Shen Chenye, Liu Chaoqiang, Chen Nanguang, Qiu Anqi
Department of Biomedical Engineering, National University of Singapore, Singapore.
Department of Biomedical Engineering, National University of Singapore, Singapore; Department of Health Technology and Informatics, the Hong Kong Polytechnic University, Hong Kong; Department of Biomedical Engineering, the Johns Hopkins University, USA.
Neuroimage. 2025 May 1;311:121183. doi: 10.1016/j.neuroimage.2025.121183. Epub 2025 Apr 1.
Brain functional dedifferentiation, marked by reduced specificity of brain activity or greater similarity of functional connectivity (FC) among networks, is a hallmark of aging. Traditionally, task functional magnetic resonance imaging studies have explored functional dedifferentiation within specific cognitive domains, while FC-based approaches have focused on regional connectivity patterns. Here, we leverage the principal functional gradient to provide a macro-scale and integrative perspective on functional dedifferentiation in aging, offering a novel framework for understanding its relationship with aging, cognition, and disease. We utilized brain images and clinical data from the UK Biobank, comprising 23,578 participants aged 44-82. Linear regression was employed to assess relationships between the network dedifferentiation along the principal functional gradient and age, and cognitive performance across six domains in a normal aging population. We tested interactions between age, sex, and education to assess their influence on age-related dedifferentiation. Logistic regression was applied to classify stroke in participants with stroke and matched normal aging participants. Our findings revealed a reduced principal functional gradient range with age, indicating reduced FC variability of all brain regions. At the network level, the dedifferentiation between the frontoparietal and other networks was strongly linked to aging and cognitive performance. Males exhibited faster dedifferentiation than females across multiple networks. The somatomotor network was most affected by stroke-related dedifferentiation. Validation via covariate-matched subgroups confirmed the robustness of these findings. This research provides macro-scale insights into age-related brain functional changes, highlighting dedifferentiation along the principal gradient as a network-sensitive indicator of aging and the development of stroke.

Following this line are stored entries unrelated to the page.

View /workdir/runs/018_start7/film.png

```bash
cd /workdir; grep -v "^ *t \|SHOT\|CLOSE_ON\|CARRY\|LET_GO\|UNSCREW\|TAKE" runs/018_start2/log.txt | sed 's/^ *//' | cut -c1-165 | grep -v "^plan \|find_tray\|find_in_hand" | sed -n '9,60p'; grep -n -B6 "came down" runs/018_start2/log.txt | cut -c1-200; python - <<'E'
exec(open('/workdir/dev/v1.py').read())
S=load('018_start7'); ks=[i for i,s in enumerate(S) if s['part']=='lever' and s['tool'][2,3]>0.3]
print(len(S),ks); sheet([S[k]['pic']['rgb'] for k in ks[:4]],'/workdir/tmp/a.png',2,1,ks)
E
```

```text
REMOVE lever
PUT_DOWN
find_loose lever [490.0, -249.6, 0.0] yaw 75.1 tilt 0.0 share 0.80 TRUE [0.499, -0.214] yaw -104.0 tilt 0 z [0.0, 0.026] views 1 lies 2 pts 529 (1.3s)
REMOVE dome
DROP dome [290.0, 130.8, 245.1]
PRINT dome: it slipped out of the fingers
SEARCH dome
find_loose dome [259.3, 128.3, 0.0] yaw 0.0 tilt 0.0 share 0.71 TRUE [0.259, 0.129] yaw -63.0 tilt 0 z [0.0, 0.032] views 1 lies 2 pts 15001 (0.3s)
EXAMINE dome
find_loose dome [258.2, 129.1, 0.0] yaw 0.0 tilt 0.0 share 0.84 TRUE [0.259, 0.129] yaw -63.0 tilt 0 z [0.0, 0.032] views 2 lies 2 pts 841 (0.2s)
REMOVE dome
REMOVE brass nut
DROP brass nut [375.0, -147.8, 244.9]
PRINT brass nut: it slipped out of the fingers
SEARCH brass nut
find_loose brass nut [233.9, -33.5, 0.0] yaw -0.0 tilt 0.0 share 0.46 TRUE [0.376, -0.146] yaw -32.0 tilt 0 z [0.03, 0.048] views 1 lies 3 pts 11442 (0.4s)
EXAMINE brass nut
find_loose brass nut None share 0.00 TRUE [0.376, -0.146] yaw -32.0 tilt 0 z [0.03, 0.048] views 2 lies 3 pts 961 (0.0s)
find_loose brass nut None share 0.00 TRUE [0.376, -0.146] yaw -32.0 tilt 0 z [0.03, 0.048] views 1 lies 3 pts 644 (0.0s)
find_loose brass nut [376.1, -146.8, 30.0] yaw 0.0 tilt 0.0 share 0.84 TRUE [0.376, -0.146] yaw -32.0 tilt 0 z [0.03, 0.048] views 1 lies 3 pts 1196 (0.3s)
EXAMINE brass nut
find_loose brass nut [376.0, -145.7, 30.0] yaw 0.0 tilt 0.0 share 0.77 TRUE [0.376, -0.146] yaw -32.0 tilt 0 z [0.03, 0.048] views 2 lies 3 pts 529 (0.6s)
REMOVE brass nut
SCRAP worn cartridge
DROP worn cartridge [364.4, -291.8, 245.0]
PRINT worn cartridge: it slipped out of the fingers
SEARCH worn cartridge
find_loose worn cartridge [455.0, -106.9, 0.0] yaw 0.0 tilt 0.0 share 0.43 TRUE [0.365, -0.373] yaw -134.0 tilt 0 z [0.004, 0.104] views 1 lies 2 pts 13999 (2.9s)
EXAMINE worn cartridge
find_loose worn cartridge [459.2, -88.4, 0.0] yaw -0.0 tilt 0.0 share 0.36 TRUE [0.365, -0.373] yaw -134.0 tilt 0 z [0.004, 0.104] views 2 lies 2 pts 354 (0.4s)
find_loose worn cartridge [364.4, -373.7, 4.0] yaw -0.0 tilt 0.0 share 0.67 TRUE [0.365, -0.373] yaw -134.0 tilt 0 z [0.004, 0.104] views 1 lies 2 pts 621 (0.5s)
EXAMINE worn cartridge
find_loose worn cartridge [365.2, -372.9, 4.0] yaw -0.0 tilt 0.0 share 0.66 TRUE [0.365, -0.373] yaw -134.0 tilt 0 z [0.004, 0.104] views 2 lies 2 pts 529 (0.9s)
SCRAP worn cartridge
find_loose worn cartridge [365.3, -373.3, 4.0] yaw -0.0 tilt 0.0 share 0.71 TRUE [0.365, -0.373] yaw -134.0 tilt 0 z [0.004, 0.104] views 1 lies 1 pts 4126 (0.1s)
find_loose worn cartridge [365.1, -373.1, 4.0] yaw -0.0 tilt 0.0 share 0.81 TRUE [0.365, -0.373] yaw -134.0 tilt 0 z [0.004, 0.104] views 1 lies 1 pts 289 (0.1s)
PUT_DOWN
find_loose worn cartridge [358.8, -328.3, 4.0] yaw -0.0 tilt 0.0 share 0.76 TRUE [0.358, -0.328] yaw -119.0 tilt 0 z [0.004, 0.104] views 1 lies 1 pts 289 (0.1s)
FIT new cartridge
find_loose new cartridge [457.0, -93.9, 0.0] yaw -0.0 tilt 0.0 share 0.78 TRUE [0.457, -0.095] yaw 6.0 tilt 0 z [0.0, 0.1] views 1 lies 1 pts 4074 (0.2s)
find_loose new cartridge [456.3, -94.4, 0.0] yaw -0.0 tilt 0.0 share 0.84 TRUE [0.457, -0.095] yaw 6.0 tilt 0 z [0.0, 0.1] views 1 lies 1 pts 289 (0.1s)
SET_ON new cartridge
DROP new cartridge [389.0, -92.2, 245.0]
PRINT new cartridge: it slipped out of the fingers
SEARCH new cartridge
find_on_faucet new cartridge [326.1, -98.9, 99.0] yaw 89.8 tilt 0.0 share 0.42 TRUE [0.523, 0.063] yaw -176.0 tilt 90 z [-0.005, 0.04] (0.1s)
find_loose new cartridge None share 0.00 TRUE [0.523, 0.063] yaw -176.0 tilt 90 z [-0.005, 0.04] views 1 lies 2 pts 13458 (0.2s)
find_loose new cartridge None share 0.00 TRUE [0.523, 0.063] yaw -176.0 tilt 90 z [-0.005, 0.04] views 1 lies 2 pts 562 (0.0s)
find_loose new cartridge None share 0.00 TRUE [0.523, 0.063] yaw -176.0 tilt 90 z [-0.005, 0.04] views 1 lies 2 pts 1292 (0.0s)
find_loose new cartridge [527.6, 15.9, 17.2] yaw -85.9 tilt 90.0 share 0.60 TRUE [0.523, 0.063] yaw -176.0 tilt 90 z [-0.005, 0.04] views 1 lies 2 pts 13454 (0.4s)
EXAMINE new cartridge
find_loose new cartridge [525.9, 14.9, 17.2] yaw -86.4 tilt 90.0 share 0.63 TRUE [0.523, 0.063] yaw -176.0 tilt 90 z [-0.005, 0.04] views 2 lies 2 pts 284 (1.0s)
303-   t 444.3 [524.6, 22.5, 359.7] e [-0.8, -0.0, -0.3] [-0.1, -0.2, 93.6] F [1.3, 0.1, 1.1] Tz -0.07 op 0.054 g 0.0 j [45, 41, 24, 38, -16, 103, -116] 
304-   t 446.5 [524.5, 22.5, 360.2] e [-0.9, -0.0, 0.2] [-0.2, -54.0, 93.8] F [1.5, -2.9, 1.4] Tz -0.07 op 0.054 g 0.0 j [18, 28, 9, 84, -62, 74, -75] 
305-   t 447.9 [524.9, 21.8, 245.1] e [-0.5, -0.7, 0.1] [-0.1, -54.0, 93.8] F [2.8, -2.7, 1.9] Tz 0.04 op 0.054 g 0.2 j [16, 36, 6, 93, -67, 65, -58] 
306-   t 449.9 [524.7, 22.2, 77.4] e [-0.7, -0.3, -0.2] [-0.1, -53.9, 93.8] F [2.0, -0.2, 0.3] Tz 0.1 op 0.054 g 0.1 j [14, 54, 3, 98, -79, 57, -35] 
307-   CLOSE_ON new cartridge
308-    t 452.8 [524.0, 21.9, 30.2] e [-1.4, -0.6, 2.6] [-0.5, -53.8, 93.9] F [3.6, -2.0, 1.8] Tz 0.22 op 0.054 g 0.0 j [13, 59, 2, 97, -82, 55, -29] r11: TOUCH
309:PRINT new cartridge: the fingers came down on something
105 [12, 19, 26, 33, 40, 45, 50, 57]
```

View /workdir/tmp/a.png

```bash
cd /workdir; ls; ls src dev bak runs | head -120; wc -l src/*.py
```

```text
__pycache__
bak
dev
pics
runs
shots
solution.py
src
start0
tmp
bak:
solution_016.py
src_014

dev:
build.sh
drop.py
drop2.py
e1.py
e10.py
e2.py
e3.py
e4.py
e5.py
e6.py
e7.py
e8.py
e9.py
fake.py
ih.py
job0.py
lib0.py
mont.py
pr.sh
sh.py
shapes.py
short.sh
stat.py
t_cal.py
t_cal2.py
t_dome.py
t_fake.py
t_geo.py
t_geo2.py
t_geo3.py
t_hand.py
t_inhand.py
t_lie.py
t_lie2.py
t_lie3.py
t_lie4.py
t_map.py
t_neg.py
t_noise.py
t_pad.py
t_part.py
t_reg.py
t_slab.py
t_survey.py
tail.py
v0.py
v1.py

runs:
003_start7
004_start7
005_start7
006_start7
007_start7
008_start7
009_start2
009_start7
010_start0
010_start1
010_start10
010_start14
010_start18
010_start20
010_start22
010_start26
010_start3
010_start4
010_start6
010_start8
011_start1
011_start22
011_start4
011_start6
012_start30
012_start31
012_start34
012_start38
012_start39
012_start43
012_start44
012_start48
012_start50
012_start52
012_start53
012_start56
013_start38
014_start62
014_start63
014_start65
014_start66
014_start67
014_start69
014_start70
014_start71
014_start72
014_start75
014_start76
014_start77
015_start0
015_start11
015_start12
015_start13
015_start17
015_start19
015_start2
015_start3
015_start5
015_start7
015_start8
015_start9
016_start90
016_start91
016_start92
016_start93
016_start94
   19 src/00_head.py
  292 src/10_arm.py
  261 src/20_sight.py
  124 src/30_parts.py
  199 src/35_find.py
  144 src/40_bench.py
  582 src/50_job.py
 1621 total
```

脑功能去分化以脑活动特异性降低或网络间功能连接(FC)的更大相似性为特征,是衰老的一个标志。传统上,任务功能磁共振成像研究探索了特定认知领域内的功能去分化,而基于FC的方法则专注于区域连接模式。在这里,我们利用主要功能梯度来提供一个关于衰老中功能去分化的宏观和综合视角,为理解其与衰老、认知和疾病的关系提供了一个新的框架。我们使用了来自英国生物银行的脑图像和临床数据,包括23578名年龄在44-82岁之间的参与者。采用线性回归来评估沿着主要功能梯度的网络去分化与年龄之间的关系,以及正常衰老人群中六个领域的认知表现。我们测试了年龄、性别和教育之间的相互作用,以评估它们对与年龄相关的去分化的影响。应用逻辑回归对患有中风的参与者和匹配的正常衰老参与者进行中风分类。我们的研究结果显示,随着年龄的增长,主要功能梯度范围减小,表明所有脑区的FC变异性降低。在网络水平上,额顶叶网络与其他网络之间的去分化与衰老和认知表现密切相关。在多个网络中,男性的去分化速度比女性快。躯体运动网络受中风相关去分化的影响最大。通过协变量匹配亚组的验证证实了这些发现的稳健性。这项研究提供了关于与年龄相关的脑功能变化的宏观见解,强调沿着主要梯度的去分化是衰老和中风发展的网络敏感指标。